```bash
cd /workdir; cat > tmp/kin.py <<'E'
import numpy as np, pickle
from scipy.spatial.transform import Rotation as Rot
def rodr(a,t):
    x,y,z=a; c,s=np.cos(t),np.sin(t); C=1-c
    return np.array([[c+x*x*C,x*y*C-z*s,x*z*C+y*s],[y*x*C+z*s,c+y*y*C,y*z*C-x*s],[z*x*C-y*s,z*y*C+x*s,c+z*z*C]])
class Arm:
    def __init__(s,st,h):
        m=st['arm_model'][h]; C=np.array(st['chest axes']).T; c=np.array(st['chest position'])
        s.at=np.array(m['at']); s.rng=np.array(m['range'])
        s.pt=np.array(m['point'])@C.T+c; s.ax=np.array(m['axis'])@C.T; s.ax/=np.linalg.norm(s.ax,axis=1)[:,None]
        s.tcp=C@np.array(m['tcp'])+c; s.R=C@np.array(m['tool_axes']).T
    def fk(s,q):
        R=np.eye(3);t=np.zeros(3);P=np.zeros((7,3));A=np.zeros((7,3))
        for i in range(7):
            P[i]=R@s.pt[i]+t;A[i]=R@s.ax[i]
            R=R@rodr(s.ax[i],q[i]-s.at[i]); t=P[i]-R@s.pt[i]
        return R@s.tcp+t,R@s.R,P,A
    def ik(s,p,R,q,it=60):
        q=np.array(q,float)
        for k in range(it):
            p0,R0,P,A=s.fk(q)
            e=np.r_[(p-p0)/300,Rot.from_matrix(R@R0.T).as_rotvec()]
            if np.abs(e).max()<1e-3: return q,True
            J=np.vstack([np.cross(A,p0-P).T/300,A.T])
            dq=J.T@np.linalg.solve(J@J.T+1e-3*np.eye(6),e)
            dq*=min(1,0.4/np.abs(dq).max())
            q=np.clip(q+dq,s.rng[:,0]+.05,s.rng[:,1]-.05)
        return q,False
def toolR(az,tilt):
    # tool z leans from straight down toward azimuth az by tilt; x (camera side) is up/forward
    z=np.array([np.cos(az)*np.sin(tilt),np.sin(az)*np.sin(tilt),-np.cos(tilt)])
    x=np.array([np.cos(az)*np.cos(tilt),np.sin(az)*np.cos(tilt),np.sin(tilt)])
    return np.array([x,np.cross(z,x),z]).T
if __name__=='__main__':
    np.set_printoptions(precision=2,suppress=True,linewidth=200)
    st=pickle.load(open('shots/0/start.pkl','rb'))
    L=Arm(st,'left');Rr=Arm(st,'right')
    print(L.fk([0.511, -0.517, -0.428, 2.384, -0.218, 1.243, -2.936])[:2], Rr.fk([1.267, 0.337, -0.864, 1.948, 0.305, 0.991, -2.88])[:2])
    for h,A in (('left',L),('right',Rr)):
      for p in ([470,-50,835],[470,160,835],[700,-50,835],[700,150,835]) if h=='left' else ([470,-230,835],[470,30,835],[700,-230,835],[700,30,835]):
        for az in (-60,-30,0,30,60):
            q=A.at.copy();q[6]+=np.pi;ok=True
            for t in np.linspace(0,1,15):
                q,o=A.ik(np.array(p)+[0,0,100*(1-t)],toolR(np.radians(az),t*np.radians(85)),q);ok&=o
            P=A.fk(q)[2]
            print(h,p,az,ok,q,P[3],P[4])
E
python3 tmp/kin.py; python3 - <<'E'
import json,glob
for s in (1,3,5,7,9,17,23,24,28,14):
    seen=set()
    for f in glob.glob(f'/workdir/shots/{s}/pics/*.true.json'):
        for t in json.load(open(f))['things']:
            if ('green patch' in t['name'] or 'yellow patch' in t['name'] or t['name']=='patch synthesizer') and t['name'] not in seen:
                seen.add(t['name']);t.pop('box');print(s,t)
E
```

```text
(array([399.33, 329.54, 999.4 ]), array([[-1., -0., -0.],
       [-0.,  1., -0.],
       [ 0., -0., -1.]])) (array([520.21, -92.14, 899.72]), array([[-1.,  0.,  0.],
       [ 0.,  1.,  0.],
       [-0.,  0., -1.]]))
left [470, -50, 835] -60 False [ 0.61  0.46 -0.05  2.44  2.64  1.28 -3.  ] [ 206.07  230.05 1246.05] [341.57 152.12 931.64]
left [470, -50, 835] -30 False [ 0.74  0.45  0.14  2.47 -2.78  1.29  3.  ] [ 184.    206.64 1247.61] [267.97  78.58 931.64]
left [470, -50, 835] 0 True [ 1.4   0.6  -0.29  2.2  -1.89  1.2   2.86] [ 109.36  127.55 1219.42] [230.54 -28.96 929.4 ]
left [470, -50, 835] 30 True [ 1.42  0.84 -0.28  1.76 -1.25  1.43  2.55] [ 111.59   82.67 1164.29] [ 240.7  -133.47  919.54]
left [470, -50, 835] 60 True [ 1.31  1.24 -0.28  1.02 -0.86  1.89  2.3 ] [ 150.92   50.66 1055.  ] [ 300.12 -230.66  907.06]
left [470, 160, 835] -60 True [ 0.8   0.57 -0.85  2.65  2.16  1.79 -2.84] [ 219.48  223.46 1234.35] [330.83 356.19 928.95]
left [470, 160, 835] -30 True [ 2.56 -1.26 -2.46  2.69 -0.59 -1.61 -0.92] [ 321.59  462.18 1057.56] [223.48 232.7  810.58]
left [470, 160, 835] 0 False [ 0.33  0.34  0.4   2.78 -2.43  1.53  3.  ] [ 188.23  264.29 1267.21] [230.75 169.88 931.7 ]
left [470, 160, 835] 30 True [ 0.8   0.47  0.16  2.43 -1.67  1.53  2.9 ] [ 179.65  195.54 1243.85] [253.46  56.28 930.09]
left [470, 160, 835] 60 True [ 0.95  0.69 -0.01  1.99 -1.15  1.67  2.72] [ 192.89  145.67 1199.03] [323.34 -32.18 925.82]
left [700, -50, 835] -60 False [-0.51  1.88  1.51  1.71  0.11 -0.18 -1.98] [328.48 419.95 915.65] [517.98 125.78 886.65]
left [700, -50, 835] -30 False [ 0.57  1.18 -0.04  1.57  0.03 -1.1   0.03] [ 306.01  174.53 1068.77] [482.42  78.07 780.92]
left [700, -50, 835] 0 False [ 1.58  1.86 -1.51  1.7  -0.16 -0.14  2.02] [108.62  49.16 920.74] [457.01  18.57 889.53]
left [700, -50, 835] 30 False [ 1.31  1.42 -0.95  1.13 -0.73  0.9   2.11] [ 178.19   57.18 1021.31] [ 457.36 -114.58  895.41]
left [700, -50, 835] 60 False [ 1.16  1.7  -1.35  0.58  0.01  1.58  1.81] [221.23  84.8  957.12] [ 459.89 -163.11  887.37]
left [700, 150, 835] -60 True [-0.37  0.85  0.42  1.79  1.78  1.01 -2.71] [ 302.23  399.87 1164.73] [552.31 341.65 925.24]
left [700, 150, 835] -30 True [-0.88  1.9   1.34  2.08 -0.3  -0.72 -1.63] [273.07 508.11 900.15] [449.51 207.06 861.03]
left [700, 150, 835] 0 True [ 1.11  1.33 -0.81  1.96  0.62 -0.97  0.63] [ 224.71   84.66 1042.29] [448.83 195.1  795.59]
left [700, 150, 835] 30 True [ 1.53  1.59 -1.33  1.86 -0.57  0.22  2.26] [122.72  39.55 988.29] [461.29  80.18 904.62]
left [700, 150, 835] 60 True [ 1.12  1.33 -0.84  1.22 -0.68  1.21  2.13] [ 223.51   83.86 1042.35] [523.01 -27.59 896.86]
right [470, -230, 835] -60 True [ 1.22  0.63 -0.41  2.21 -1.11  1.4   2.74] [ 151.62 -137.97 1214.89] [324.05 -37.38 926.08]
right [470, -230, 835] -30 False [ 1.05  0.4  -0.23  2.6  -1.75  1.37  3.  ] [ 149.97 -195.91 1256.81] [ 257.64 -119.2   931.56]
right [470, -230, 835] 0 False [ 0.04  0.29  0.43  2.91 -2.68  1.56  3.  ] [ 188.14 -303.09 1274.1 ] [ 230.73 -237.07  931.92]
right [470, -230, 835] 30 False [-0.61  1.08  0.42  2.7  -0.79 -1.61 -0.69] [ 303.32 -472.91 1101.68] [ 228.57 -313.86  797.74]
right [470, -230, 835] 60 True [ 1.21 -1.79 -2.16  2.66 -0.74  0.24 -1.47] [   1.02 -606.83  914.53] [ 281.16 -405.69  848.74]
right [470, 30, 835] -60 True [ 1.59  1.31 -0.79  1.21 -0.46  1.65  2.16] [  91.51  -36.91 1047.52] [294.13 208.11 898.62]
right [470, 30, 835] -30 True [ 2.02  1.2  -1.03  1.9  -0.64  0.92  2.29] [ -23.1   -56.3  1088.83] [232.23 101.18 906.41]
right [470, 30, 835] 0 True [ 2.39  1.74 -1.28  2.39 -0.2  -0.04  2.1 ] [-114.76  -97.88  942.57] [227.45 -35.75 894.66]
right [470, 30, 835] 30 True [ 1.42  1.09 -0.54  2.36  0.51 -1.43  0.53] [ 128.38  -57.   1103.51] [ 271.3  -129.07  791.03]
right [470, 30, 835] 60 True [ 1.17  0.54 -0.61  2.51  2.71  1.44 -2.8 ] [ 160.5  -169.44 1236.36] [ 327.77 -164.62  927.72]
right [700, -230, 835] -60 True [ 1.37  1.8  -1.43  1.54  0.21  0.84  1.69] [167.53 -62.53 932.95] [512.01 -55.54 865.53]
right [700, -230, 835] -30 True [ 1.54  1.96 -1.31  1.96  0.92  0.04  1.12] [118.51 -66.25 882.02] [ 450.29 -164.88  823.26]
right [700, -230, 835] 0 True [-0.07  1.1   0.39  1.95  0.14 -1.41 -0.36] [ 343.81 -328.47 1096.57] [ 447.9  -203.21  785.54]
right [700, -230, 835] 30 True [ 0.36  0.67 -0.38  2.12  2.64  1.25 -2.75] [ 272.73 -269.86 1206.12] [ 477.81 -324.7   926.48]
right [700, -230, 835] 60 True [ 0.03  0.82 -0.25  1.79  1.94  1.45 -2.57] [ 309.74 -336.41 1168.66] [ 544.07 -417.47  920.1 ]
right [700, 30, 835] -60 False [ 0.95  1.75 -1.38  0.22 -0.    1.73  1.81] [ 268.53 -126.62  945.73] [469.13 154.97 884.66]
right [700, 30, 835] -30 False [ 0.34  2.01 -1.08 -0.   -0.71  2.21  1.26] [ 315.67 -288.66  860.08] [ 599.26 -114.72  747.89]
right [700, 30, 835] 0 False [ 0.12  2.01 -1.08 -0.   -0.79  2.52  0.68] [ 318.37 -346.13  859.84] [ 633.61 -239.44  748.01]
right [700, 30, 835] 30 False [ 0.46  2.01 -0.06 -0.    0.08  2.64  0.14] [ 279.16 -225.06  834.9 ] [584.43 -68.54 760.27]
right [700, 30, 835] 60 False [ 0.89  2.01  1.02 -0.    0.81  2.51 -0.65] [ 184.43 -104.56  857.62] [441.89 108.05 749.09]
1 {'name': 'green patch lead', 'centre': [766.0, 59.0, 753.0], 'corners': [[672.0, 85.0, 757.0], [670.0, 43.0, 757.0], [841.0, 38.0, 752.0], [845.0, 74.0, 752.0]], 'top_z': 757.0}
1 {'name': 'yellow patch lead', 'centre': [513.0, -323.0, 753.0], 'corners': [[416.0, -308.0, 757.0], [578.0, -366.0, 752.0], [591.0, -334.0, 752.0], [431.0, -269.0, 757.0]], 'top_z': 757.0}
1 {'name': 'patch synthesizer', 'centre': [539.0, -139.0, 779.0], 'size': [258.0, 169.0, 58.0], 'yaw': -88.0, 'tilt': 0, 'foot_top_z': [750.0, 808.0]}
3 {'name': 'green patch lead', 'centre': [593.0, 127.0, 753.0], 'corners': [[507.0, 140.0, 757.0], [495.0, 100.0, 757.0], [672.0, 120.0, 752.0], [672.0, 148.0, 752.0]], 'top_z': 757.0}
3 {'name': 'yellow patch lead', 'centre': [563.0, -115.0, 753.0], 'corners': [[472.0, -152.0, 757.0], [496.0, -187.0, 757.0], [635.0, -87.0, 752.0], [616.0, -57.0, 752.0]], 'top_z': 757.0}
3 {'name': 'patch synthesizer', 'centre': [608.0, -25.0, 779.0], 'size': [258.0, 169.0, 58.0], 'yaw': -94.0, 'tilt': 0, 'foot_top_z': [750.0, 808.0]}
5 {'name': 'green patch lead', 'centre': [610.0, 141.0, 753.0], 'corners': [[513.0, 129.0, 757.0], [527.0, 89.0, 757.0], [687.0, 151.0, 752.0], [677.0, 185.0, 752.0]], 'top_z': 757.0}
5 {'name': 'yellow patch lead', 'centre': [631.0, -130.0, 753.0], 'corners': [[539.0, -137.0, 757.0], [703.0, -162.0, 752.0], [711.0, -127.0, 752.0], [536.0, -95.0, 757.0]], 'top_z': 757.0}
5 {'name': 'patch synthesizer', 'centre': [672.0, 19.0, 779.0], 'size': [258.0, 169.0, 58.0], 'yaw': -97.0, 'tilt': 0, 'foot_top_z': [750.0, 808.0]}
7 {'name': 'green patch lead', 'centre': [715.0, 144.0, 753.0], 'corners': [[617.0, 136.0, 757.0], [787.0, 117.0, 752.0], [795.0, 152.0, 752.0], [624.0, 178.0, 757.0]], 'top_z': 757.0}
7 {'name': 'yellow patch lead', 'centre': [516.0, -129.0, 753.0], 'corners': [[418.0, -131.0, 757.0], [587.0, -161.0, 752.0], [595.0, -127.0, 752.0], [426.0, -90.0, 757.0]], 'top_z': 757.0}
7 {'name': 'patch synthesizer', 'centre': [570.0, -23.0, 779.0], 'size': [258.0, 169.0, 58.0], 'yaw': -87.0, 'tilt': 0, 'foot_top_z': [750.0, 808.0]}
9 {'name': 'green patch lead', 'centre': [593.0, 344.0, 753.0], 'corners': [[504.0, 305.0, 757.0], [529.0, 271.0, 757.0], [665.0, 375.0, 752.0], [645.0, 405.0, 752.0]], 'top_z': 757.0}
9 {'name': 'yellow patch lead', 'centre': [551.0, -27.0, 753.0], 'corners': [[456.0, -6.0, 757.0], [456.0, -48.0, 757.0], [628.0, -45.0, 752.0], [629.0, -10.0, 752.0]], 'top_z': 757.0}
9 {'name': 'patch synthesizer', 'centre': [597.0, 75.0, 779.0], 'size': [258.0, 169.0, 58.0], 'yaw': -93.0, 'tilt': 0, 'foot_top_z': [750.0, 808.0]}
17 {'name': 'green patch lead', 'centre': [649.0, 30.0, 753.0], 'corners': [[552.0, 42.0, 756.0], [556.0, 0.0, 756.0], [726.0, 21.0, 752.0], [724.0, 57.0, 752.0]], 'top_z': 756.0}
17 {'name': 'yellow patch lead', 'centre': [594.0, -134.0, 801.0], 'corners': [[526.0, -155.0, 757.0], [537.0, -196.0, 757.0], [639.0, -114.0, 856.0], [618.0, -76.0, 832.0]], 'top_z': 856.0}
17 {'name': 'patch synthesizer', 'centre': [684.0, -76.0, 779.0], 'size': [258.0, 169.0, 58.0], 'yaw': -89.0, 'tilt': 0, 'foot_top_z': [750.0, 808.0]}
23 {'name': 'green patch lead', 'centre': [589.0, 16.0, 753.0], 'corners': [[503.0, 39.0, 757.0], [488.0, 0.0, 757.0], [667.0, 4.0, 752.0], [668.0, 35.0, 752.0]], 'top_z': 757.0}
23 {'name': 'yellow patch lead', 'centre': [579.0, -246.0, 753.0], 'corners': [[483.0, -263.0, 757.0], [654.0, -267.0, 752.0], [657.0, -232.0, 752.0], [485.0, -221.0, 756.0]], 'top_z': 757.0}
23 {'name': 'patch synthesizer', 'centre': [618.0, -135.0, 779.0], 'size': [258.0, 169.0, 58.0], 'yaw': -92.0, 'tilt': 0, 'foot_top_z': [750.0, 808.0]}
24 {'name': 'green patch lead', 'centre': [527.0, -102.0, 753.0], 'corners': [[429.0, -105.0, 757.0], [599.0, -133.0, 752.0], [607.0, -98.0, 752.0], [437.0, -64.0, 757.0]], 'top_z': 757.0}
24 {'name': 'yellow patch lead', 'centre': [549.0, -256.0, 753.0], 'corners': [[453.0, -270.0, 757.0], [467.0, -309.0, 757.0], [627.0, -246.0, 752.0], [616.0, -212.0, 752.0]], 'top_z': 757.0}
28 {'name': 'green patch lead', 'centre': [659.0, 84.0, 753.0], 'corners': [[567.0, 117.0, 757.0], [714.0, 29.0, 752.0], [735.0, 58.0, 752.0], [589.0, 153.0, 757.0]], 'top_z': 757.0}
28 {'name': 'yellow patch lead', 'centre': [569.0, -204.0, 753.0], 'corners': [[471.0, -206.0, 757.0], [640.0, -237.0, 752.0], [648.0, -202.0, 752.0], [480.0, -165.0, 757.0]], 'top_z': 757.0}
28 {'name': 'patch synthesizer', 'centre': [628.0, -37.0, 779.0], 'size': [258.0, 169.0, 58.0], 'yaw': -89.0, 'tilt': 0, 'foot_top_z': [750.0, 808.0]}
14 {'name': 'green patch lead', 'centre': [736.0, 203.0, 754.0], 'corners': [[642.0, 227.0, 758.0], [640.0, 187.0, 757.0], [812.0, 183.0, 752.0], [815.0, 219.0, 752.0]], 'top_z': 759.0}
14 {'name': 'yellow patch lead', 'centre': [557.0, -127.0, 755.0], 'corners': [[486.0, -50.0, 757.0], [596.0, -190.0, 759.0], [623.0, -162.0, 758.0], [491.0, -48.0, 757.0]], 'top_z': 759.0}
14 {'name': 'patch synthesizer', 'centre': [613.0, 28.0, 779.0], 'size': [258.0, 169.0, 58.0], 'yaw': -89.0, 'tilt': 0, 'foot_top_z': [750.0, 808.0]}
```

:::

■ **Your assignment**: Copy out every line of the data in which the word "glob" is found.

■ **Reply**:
import json,glob
    for f in glob.glob(f'/workdir/shots/{s}/pics/*.true.json'):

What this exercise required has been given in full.